Remember to announce the glad tidings that Lee Drury De Cesare will appear on “Flash Point,” ABC, Channel 28, on June 11th at 11 a.m. and will discuss Ms. Elia’s assault on the First Amendment among other things.
http://www.leedrurydecesarescasting-roomcouch.blogspot.com/
Mr. Tash:
My husband gave me the section of the SPTimes today that interviews incoming Pinellas teachers. Now I hope you follow up with outgoing teachers—the peel-offs who quit after five years in the system. They should have some interesting insights into what is wrong with the way the schools mistreat teachers.
I don’t concentrate on Pinellas schools; I pound away at the Hillsborough County incompetents who run them across the bay. My children went to school in that county, so I know how bad the schools there are from long experience.

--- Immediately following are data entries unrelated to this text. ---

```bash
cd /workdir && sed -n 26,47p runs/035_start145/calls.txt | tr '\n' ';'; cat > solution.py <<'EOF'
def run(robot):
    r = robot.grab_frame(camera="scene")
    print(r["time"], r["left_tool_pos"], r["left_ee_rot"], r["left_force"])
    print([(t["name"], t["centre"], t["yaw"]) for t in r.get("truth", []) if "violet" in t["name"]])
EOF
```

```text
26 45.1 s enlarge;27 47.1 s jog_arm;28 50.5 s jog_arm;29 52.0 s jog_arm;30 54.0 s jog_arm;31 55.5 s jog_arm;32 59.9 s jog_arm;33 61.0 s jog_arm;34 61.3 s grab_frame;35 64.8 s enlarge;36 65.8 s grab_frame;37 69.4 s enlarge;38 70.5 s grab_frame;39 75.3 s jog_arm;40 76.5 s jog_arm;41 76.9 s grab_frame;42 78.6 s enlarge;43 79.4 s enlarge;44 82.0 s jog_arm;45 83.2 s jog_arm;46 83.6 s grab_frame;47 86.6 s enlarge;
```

The Times has a black eye for not examining Clayton Wilcox more minutely before he took over such a crucial job. Don’t you have a conference of the smart people in the paper before such a guy gets the crucial superintendent job to review his qualifications or the lack of them? I understand he had rocky tenure in New Orleans.
Did anybody pick up the phone at the Times—preferably you—and call the Times Picayune and other papers from Wilcox’s former bailiwick for their impression of Wilcox? Would that have violated the anal-retentive ethics that newspapers have conjured to give themselves éclat for a trade that originated in the gutters of muckraking? If there’s something I can’t stand, it’s parvenus putting on airs.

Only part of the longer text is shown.